Он освободился от кокона ос, но не был свободен.

Он до сих пор слышал их жужжание. Чувствовал их крохотные лапки на коже. И хотя свирепые демонические насекомые перестали его кусать, он всё равно отчётливо ощущал их жала.

Он посмотрел на Ивоннель далеко впереди, решительно пересекавшую каменистую местность у старой крепости. Он подумал, что у неё могут найтись ответы.

Но так ли они ему необходимы?

В разуме Артемиса Энтрери его жуткий опыт казался вполне очевидным.
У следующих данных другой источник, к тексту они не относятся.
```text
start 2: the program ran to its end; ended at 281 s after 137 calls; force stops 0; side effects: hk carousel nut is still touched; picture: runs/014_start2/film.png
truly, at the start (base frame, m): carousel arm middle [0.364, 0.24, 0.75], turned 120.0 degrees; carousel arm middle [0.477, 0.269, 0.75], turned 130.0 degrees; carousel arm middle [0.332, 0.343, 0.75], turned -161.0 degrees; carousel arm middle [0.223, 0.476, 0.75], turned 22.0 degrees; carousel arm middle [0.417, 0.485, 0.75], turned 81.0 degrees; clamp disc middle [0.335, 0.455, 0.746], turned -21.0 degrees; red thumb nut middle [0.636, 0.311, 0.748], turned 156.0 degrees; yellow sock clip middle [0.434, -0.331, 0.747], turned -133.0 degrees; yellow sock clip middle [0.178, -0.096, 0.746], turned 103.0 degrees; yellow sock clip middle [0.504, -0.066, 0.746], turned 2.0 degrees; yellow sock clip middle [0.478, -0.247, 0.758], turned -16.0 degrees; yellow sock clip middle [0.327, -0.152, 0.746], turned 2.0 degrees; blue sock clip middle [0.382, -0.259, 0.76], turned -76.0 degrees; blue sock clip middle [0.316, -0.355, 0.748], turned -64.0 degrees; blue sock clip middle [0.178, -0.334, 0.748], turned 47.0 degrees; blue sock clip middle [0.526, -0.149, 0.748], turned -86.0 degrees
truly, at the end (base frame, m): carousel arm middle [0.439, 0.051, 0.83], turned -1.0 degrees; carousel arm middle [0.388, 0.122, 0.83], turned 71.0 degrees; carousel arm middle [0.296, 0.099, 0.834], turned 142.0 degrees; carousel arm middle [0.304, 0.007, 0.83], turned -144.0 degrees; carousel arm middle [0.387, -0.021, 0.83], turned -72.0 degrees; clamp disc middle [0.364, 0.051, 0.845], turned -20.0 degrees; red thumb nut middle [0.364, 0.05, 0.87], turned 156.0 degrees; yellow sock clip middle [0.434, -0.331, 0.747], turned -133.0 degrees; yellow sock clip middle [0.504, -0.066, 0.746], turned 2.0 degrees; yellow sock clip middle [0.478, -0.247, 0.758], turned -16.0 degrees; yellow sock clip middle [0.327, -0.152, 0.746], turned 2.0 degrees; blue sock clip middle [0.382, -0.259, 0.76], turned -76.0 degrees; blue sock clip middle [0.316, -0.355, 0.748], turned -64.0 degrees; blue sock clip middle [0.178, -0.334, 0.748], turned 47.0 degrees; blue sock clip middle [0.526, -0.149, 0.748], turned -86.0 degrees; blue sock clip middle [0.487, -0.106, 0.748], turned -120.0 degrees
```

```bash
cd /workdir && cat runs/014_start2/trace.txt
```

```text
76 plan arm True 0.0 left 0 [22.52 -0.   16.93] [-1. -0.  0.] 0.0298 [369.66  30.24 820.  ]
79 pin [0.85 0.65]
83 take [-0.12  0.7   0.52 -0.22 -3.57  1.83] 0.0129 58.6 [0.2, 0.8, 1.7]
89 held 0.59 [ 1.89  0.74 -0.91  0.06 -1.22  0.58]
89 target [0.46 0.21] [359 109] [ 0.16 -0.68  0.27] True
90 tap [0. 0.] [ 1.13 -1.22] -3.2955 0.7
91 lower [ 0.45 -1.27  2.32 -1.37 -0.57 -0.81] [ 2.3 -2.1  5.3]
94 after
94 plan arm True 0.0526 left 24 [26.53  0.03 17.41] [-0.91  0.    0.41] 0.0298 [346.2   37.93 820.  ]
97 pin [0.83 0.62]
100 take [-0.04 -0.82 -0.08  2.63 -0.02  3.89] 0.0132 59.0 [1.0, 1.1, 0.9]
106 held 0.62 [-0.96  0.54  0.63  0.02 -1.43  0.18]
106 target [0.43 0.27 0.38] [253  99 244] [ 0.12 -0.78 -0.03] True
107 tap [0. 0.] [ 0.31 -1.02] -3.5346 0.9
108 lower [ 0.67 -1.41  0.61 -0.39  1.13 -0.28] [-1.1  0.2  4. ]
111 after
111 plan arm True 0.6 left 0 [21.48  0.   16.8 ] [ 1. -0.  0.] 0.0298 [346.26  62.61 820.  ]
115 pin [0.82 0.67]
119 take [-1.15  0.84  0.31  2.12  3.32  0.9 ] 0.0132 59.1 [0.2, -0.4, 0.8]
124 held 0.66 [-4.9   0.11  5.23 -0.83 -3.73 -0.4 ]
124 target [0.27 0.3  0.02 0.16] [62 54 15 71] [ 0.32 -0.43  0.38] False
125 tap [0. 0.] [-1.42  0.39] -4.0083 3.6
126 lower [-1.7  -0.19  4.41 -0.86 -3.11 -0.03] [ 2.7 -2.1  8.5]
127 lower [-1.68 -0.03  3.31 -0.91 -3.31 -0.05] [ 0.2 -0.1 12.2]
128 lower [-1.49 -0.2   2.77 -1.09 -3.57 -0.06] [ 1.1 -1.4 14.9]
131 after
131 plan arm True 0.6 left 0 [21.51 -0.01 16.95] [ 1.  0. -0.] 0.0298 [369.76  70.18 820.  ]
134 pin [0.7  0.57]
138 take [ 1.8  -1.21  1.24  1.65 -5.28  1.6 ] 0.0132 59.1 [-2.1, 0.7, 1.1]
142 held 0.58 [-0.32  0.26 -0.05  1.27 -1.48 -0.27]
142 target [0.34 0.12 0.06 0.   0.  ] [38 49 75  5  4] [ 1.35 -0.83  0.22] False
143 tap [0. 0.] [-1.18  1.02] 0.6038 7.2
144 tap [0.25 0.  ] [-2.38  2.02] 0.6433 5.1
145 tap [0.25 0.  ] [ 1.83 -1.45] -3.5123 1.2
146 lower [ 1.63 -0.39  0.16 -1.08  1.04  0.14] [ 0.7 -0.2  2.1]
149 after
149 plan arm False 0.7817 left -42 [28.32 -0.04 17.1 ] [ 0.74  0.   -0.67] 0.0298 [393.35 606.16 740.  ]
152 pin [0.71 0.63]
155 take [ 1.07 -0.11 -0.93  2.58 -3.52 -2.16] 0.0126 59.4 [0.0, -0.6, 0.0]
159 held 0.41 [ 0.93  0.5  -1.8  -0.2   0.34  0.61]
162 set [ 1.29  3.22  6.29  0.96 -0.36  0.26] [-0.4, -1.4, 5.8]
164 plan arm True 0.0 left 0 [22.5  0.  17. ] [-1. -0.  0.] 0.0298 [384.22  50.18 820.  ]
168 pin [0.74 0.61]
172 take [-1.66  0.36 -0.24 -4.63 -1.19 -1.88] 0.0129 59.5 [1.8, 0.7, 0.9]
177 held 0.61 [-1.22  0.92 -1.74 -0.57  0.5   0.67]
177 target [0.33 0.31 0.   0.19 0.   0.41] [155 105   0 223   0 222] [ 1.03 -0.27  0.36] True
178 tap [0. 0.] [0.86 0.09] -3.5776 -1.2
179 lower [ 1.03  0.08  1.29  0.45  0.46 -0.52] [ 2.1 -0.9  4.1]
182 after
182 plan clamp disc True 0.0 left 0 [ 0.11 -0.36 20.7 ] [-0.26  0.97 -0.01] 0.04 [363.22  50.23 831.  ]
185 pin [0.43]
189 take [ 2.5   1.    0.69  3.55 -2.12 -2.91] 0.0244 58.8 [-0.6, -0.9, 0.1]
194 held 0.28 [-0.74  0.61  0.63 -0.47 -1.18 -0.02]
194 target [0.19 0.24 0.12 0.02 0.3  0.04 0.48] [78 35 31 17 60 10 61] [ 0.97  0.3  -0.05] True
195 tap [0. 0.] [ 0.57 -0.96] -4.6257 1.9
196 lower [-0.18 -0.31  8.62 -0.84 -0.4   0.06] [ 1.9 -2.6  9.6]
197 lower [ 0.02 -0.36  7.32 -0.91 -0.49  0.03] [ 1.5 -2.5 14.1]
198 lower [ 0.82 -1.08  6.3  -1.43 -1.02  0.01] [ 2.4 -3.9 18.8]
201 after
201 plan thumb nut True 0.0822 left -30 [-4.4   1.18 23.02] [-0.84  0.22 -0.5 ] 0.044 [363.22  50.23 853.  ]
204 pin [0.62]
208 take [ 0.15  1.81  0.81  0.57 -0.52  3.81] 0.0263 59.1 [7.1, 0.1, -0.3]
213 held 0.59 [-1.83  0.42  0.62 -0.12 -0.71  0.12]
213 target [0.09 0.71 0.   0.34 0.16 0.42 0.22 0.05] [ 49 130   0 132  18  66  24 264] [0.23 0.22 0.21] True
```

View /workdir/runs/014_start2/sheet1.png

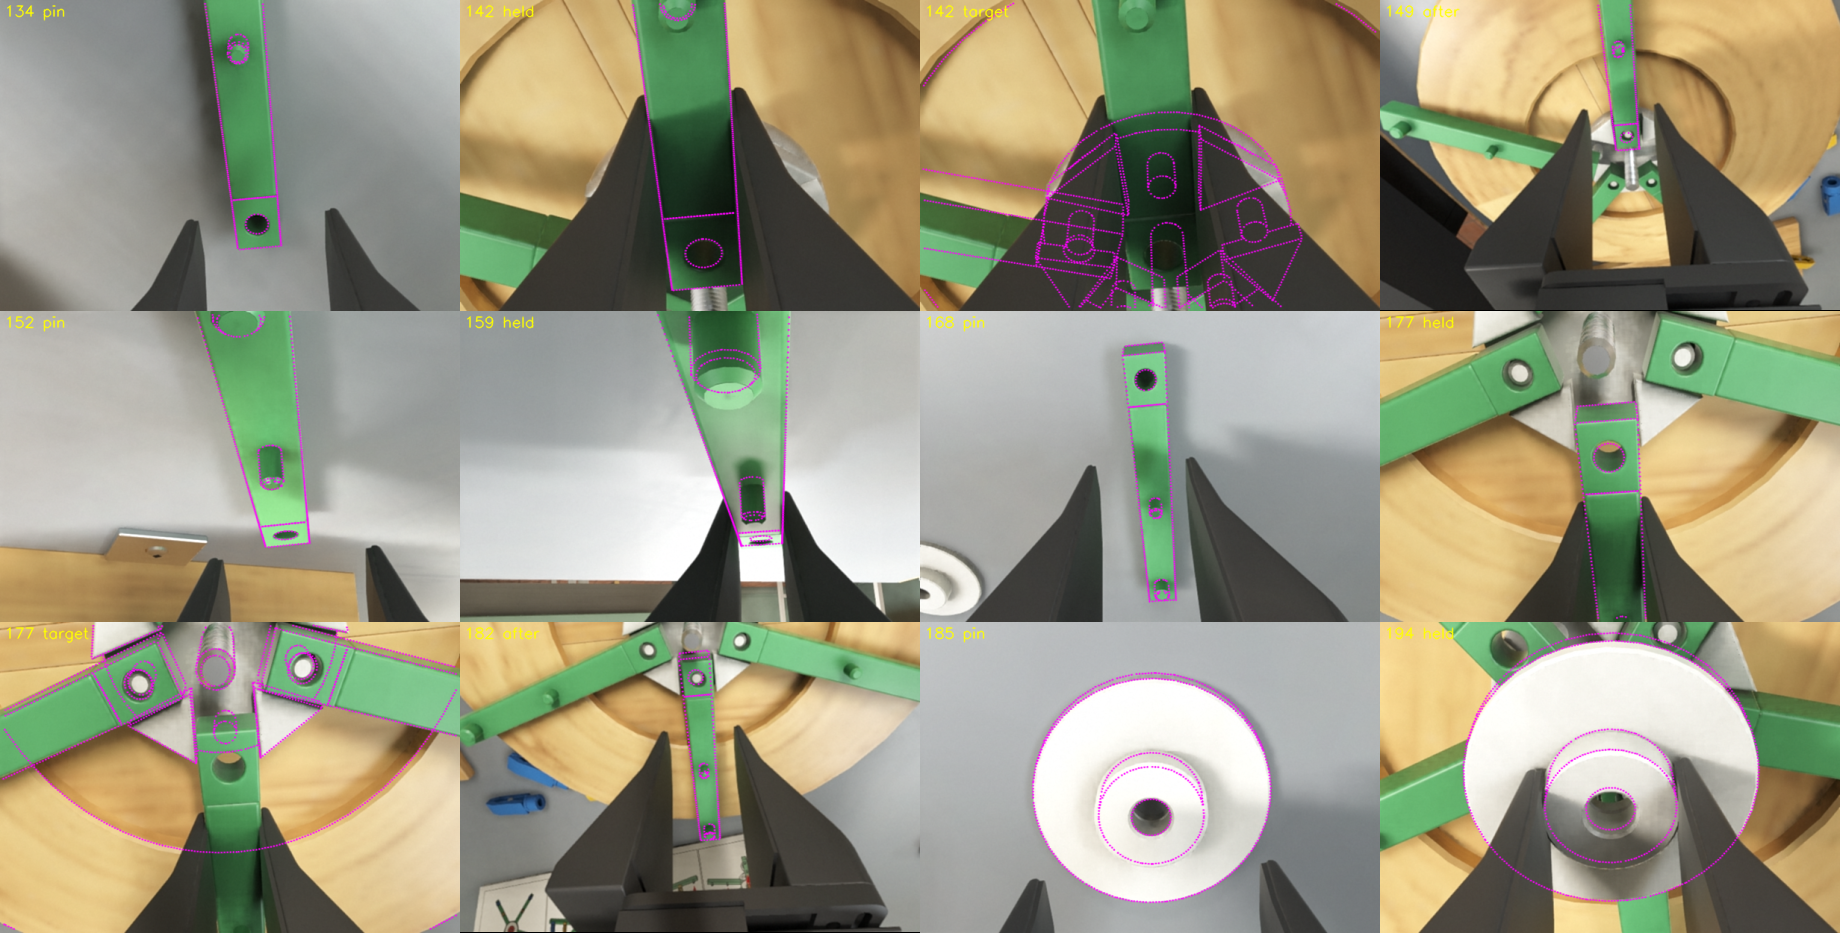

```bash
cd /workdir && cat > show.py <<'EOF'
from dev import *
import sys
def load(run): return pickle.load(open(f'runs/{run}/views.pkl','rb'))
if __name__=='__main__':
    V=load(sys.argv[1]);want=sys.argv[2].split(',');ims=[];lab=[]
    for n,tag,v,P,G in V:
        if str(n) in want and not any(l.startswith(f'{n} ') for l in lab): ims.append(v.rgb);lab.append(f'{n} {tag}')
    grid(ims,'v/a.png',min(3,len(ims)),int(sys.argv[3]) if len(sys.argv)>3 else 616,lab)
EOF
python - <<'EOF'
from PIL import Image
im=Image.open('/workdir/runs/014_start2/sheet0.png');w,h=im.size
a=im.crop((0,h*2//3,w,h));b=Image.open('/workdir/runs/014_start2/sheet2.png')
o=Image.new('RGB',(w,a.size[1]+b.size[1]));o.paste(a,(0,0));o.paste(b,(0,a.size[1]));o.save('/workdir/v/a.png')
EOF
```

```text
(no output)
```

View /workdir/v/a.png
Только один вопрос беспокоил его по-настоящему: это какое-то чистилище, какое-то вынужденное, болезненное искупление, или это ад?

Вечный ад?

Он надеялся на первое и боялся второго, но понимал, что варианты именно таковы. Внутри кокона, пока его кусали и жалили — или что там делали эти насекомые, чтобы причинить такие ожоги — он ничего не видел физическим зрением, но не мог развидеть многочисленные преступления, которые совершил. В этой бесконечной петле зверств ему являлся не каждый бой и не каждое убийство.

Нет, только те, которые были несправедливыми.

Несправедливыми.

Артемис Энтрери никому в этом не признавался — ни Дзирту, ни Джарлаксу, ни первой возлюбленной, Калихе, ни даже Далии.

В незатухающей злобе, которая пожирала его большую часть жизни, признавался ли он в этом самому себе?

Теперь ему казалось, что он не спрячется от этих воспоминаний. Теперь они повисли на душе тяжким грузом и молниями сверкали в мозгу, вспыхивая между слишком отчётливыми воспоминаниями о невыразимой, непрекращающейся, неотступной боли.